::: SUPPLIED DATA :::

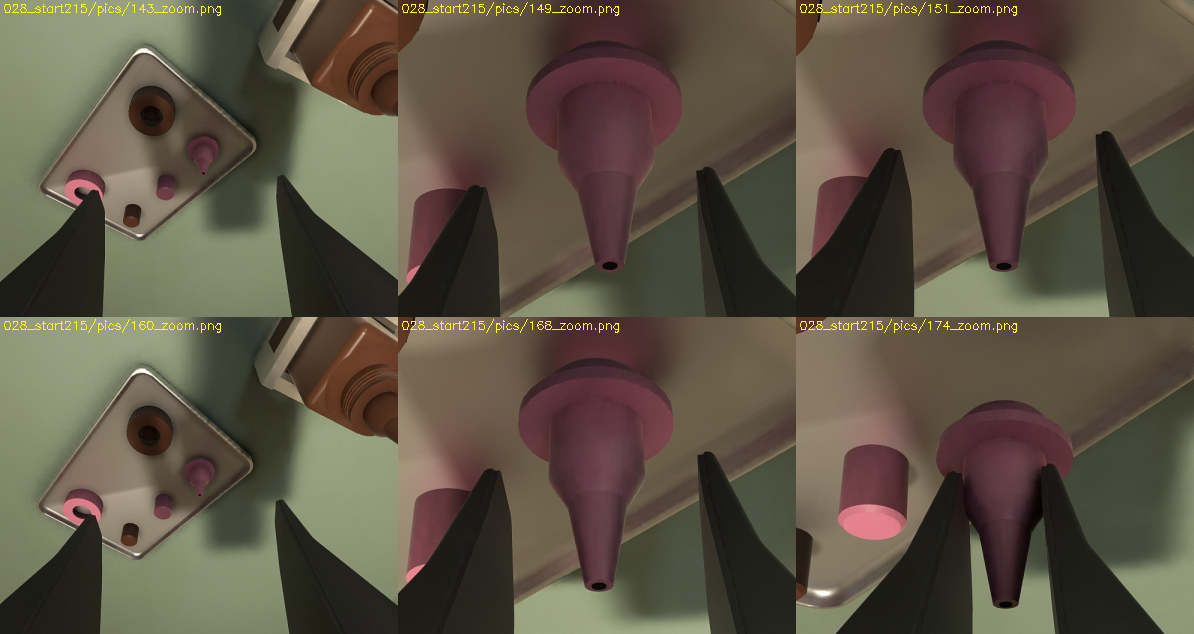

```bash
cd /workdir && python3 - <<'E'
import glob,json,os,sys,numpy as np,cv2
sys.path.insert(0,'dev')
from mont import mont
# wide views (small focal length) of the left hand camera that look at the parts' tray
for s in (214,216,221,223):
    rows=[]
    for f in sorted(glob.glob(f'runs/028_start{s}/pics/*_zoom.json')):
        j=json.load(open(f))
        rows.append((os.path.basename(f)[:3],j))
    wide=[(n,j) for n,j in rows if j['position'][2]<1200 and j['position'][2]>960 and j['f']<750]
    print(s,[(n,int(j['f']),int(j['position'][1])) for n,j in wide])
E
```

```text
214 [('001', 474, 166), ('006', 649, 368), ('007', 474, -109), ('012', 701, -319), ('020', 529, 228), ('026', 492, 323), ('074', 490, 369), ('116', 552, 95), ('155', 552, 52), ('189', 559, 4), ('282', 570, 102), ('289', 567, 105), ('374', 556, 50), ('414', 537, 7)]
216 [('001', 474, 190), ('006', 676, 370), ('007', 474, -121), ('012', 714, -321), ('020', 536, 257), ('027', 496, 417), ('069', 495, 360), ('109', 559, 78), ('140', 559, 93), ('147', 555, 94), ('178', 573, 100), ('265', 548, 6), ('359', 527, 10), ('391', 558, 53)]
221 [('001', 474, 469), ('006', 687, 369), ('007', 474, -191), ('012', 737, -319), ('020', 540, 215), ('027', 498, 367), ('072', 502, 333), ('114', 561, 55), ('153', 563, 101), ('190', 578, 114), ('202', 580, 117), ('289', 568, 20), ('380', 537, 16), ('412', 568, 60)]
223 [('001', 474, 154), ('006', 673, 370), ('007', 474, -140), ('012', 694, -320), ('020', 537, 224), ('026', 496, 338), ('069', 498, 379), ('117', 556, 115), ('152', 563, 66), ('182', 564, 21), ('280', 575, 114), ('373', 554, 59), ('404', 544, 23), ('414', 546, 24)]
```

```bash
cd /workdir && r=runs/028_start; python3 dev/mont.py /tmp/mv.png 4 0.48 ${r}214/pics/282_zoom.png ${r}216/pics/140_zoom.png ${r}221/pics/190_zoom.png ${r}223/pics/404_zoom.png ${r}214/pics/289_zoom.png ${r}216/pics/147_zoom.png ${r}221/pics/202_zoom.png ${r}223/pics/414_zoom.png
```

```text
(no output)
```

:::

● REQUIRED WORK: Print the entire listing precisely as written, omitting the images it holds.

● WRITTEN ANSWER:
```bash
cd /workdir && python3 - <<'E'
import glob,json,os,sys,numpy as np,cv2
sys.path.insert(0,'dev')
from mont import mont
# wide views (small focal length) of the left hand camera that look at the parts' tray
for s in (214,216,221,223):
    rows=[]
    for f in sorted(glob.glob(f'runs/028_start{s}/pics/*_zoom.json')):
        j=json.load(open(f))
        rows.append((os.path.basename(f)[:3],j))
    wide=[(n,j) for n,j in rows if j['position'][2]<1200 and j['position'][2]>960 and j['f']<750]
    print(s,[(n,int(j['f']),int(j['position'][1])) for n,j in wide])
E
```

```text
214 [('001', 474, 166), ('006', 649, 368), ('007', 474, -109), ('012', 701, -319), ('020', 529, 228), ('026', 492, 323), ('074', 490, 369), ('116', 552, 95), ('155', 552, 52), ('189', 559, 4), ('282', 570, 102), ('289', 567, 105), ('374', 556, 50), ('414', 537, 7)]
216 [('001', 474, 190), ('006', 676, 370), ('007', 474, -121), ('012', 714, -321), ('020', 536, 257), ('027', 496, 417), ('069', 495, 360), ('109', 559, 78), ('140', 559, 93), ('147', 555, 94), ('178', 573, 100), ('265', 548, 6), ('359', 527, 10), ('391', 558, 53)]
221 [('001', 474, 469), ('006', 687, 369), ('007', 474, -191), ('012', 737, -319), ('020', 540, 215), ('027', 498, 367), ('072', 502, 333), ('114', 561, 55), ('153', 563, 101), ('190', 578, 114), ('202', 580, 117), ('289', 568, 20), ('380', 537, 16), ('412', 568, 60)]
223 [('001', 474, 154), ('006', 673, 370), ('007', 474, -140), ('012', 694, -320), ('020', 537, 224), ('026', 496, 338), ('069', 498, 379), ('117', 556, 115), ('152', 563, 66), ('182', 564, 21), ('280', 575, 114), ('373', 554, 59), ('404', 544, 23), ('414', 546, 24)]
```

```bash
cd /workdir && r=runs/028_start; python3 dev/mont.py /tmp/mv.png 4 0.48 ${r}214/pics/282_zoom.png ${r}216/pics/140_zoom.png ${r}221/pics/190_zoom.png ${r}223/pics/404_zoom.png ${r}214/pics/289_zoom.png ${r}216/pics/147_zoom.png ${r}221/pics/202_zoom.png ${r}223/pics/414_zoom.png
```

```text
(no output)
```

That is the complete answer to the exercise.